Ecosystem Innovations — the launch of spot trading, integration of HyperEVM, and initial versions of Builder Codes expanded the range of use cases.
The result was a market share growth to a historic maximum of 80% in May 2025. During this period, the team clearly outpaced competitors in innovation speed.
Second Part: Transformation Period and Fluctuations
From May to December 2025, the market share fell from 80% to about 20%. This decline was the result of several interconnected factors:
Organizational Shift from Direct Service to Infrastructure. Instead of developing proprietary mobile apps or constantly launching new contracts, the team chose to position as an “AWS liquidity” — a platform for external developers. While this has long-term significance, in the short term, such a reorientation meant a slowdown in direct user engagement.
Competitors Filled the Vacuum — while Hyperliquid was reorienting, competitors (primarily Lighter, which expanded its arsenal to spot trading, stocks, and forex ), remained fully vertically integrated. This allowed them to release new products faster and maintain liquidity. Lighter independently reached about 25% market share, mainly due to active incentive programs ahead of the TGE season.
Liquidity as a Hired Resource — in DeFi, a significant portion of volumes results from farming points for airdrops. The shift of traders to platforms with active incentives demonstrates this principle. After the launch of LIGHT tokens, a reverse outflow is expected as incentive programs conclude.
Third Vector: Counting Down to the New Year as a Recovery Period
Despite current fluctuations, Hyperliquid’s fundamental position remains resilient. Indeed, competitors have copied current products, but true innovation continues to originate from Hyperliquid.
HIP-3 as a Driver of a New Cycle. This protocol allows third-party developers to launch their own永續交易 markets. Currently, active participants include:
Volumes through HIP-3 are growing dynamically, and experts forecast that by 2026, these markets will constitute a significant part of Hyperliquid’s total trading volume.
Builder Codes as an Effect Multiplier. Any frontend integrated with Hyperliquid (Phantom, MetaMask, BasedApp) gains instant access to all HIP-3 markets. This creates a positive cycle: developers are motivated to launch markets via HIP-3 because they are automatically propagated throughout the entire ecosystem of compatible applications.

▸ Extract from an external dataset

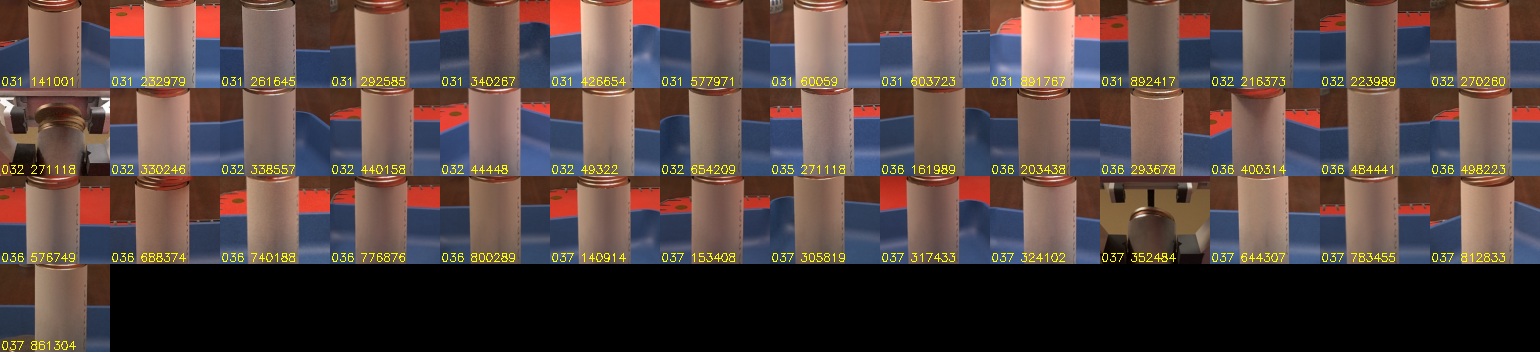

Builder Codes revenue demonstrates steady growth, and the number of daily active users is also expanding. This trend indicates that the infrastructure approach is gradually transforming into a competitive advantage.
Looking Ahead: Super-Apps and Scaling
Current Builder Codes users are mainly crypto-native ecosystems (wallets, aggregators). However, the next development phase is possible through the emergence of a class of specialized super-apps that will deliver value to users unfamiliar with crypto.
By the end of the year, these apps could become a key factor in restoring Hyperliquid’s leadership position. The “AWS liquidity” model is not optimal for short-term growth, but in the long term, it positions the protocol as a core node of the global financial infrastructure — an even more ambitious goal than simply maintaining market share.
Currently, HYPE’s market share stands at 0.70%, reflecting the current reassessment of opportunities in this new cycle.